MATERIALS AND EXPERIMENTAL METHODS

Materials

Matrimid®5218 (Figure 1) was supplied by Huntsman Advanced Materials American, the Woodlands, TX. N-Methyl-2-pyrrolidone (NMP) was purchased from Carlo Erba (Italy).

A bi-component epoxy resin (Stycast 1266) used for potting fibers in the membranes preparation, was purchased from Emerson & Cuming (Belgium).

Tap water and distilled water were used as the external coagulant and as the bore fluid, respectively.

The mass transport properties of the hollow fiber membranes were evaluated using H₂, CO₂, O₂, N₂, and CH₄ (purity of 99.99%) and a binary mixture (70%N₂-30%CO₂).

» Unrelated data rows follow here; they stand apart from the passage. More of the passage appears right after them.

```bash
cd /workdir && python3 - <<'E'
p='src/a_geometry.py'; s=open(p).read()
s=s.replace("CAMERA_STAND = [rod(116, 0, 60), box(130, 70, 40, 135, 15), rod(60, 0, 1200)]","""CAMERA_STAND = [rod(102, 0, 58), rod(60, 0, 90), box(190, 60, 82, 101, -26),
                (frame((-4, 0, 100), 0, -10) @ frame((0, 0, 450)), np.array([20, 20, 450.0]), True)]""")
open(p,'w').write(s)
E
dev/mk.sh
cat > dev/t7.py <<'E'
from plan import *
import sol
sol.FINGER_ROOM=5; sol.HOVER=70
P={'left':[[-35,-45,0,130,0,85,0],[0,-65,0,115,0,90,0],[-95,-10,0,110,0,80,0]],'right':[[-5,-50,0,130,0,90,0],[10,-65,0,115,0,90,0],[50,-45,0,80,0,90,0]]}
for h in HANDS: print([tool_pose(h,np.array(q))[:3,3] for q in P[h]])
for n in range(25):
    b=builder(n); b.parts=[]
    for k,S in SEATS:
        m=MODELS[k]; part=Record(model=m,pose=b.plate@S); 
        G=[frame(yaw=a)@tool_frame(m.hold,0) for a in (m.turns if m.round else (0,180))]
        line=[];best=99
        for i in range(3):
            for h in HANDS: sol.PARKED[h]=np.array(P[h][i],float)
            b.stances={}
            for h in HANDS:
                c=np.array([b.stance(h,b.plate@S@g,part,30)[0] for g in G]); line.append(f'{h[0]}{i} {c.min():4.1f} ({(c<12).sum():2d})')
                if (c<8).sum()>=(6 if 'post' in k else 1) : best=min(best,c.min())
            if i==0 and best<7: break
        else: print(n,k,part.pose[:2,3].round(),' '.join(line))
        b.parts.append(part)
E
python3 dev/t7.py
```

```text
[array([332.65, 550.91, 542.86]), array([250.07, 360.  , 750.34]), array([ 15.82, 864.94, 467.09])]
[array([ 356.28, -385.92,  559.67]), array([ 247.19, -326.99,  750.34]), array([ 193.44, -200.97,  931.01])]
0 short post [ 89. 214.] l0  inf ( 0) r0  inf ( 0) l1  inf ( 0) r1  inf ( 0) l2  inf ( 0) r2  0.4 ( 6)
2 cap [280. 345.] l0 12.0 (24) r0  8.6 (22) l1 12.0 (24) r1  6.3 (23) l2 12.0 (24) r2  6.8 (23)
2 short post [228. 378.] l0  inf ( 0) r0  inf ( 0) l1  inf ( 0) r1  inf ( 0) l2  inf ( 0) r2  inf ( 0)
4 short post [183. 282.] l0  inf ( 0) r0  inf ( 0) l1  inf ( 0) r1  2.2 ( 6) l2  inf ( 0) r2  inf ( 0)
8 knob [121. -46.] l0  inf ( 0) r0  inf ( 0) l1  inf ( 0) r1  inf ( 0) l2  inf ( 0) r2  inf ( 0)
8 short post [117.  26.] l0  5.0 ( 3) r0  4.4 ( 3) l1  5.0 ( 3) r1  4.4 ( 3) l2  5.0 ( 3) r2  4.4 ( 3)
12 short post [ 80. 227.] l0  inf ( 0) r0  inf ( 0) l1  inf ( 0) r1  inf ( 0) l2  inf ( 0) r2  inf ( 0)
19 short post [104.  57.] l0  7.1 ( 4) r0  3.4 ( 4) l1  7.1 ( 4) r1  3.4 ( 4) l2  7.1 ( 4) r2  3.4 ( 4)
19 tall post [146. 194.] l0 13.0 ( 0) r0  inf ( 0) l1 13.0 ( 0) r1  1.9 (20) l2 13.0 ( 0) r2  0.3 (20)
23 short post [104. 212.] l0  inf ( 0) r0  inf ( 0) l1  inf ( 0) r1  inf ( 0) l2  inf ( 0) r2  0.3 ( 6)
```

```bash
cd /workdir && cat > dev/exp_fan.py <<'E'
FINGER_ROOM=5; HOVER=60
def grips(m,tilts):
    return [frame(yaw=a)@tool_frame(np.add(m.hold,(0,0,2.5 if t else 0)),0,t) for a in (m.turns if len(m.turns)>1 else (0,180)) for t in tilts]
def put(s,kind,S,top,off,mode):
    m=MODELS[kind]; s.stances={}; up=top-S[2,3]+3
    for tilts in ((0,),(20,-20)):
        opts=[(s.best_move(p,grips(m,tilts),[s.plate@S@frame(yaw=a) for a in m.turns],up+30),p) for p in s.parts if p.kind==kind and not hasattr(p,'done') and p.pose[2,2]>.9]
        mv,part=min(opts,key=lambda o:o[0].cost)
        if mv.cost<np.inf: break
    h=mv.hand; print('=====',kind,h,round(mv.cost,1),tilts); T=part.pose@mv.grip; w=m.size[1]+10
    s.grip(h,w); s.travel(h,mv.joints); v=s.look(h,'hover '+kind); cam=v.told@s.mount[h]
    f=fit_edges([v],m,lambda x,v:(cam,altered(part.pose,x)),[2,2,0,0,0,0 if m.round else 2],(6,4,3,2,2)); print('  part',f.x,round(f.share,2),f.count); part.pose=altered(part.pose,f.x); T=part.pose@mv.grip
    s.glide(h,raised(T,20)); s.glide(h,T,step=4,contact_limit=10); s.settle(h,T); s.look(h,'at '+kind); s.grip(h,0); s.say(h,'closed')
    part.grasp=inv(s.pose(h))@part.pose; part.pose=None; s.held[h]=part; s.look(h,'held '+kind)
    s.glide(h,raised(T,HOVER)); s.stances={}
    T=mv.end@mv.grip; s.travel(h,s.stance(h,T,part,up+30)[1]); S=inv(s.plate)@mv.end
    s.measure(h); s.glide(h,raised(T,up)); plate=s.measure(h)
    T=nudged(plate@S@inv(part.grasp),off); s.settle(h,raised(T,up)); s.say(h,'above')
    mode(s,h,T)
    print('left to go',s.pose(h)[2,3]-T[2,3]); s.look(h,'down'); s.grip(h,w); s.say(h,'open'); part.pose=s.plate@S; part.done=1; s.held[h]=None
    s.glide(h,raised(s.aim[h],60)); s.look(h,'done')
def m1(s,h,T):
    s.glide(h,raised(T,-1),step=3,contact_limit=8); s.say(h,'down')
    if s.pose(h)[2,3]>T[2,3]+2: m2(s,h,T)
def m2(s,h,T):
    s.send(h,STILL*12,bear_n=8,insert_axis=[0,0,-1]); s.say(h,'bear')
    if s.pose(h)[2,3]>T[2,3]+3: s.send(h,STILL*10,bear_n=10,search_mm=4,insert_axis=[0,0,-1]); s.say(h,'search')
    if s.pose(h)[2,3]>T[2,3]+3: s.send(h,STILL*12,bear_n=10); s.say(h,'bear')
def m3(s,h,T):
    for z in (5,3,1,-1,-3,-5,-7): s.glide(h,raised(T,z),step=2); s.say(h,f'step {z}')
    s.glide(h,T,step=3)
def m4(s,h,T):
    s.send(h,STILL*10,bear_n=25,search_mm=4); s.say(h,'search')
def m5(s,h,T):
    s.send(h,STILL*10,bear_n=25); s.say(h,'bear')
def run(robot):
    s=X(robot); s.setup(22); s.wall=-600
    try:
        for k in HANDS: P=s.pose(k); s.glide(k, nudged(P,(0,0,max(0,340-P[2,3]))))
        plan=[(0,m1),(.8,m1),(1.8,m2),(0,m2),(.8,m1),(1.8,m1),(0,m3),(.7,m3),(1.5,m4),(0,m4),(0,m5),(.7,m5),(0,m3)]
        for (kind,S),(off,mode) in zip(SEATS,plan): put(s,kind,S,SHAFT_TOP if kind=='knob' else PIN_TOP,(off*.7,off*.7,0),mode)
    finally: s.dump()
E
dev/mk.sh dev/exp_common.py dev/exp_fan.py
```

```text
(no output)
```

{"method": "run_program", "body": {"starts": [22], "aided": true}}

Hollow Fiber Preparation and Characterization

Hollow fiber membranes were prepared via the dry-wet spinning technique through the phase inversion process. The spinning setup, depicted in Figure 2, was previously described [Choi et al. (2010)]. The polymer solution (dope) was prepared by addition of the polymer to the solvent under mechanical stirring at 50 °C and stored in a thermostated vessel for the entire spinning run. Before starting, the dope was degassed under vacuum. The spinning tests were performed at room temperature. The operating conditions are reported in Table 1. At the end of the spinning test, the continuous bundle of the spun fibers was cut in pieces of ca. 30 cm and kept in distilled water for at least 24 hours in order to remove residual solvent. The fibers were then dried at room temperature for 48 hours. With the produced fibers, modules were prepared by assembling 10 fibers 20 cm long for a total membrane area of 50 cm² calculated taking into account the internal fiber diameter.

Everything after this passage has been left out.